Intellectual Property Rights (IPR)
Intellectual Property (IP) refers to creations of the mind, such as inventions; literary and artistic works; designs; and symbols, names and images used in commerce. Intellectual property rights (IPRs) are the protections granted to the creators of IP which enable people to earn recognition or financial benefit from what they invent or create. Usually limited time.
IPR in India
1.Copyright: Copyrights protect the “expression of ideas”. Copyright Act 1957. 60 years.
2.Patents: A patent is a right, granted by the government, to exclude others from making, using, or selling your invention. “Indian Paten Act 1970”. 20 years.
3.Trademarks: Trademark is typically a name, word, phrase, logo, symbol, design, image or a combination of these elements. The Trade Marks Act 1999”. Can be Indefinite.
4.Trade Secrets: Broadly speaking, any confidential business information which provides an enterprise a competitive edge may be considered a trade secret. Are protected without any procedural formalities and can be protected for an unlimited period of time.
5.A geographical indication is a sign used on products that have a specific geographical origin and possess qualities or a reputation that are due to that origin. However, a protected geographical indication does not enable the holder to prevent someone from making a product using the same techniques as those set out in the standards for that indication. Protection for a geographical indication is usually obtained by acquiring a right over the sign that constitutes the indication. Trade Marks Act, 1999. Eg Basmati Rice, Banglar Rasogolla of West Bengal. 10 years.
6. Industrial Designs: In a legal sense, an industrial design constitutes the ornamental or aesthetic aspect of an article.

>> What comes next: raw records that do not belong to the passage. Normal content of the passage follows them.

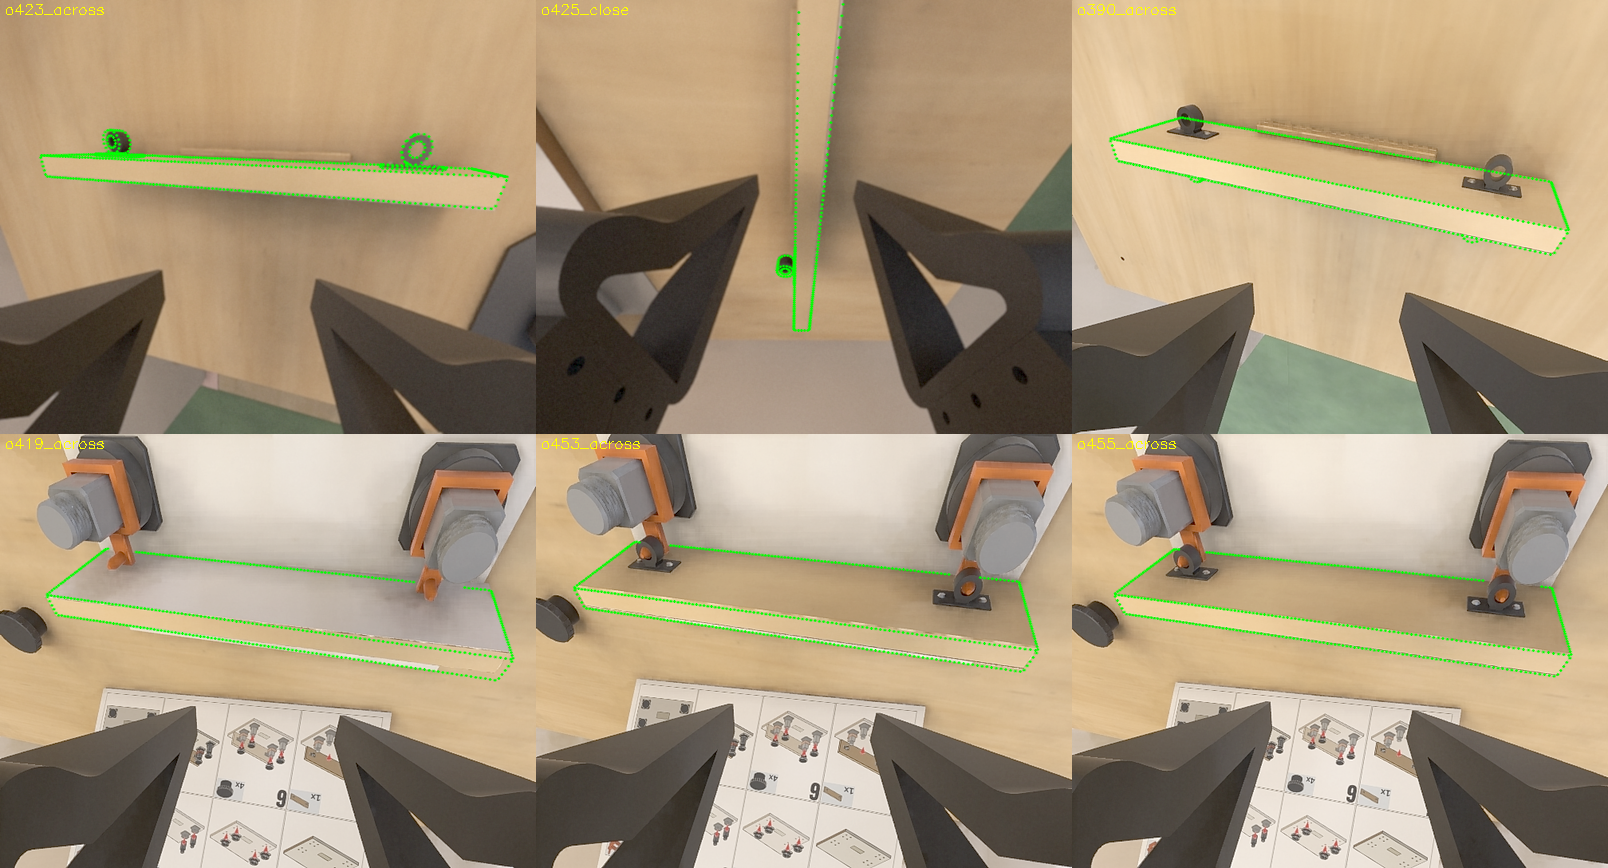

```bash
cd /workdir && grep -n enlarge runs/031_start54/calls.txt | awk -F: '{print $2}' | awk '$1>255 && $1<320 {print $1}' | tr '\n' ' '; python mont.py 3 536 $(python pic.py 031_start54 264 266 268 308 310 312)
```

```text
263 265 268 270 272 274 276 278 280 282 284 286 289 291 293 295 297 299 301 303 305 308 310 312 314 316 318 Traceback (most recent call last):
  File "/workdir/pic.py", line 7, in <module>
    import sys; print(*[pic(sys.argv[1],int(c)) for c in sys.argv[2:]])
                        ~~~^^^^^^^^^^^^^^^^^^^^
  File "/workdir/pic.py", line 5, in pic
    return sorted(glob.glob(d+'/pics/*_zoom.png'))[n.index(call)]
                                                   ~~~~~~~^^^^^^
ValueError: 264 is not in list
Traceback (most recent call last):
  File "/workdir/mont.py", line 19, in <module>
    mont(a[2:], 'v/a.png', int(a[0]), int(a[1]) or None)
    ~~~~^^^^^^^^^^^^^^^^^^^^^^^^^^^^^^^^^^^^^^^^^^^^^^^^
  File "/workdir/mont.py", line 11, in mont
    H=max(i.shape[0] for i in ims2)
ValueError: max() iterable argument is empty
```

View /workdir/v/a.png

Design Act 2000. 10 years.
“Ever greening of Patents” meaning
is referred to the practice whereby pharmaceutical firms extend the patent over products that are about to expire by doing minor reformulations or other iterations of the drug, without necessarily increasing the therapeutic efficacy.
Trade Related Aspects of Intellectual Property Rights (TRIPS)
establishes a minimum level of protection that each member country has to give to the intellectual property of fellow WTO members. Protection, Enforcement and technology transfer.
Generic Drugs:
A generic drug is a medication that has exactly the same active ingredient as the brand name drug and yields the same therapeutic effect. They do not need to contain the same inactive ingredients as the brand name product, say colour or taste can be different. However, a generic drug is generally marketed after the brand name drug’s patent has expired, which may take up to 20 years. So, during the protection period of 20 years, the patent owner tries to recover its cost which it has spent on research and development.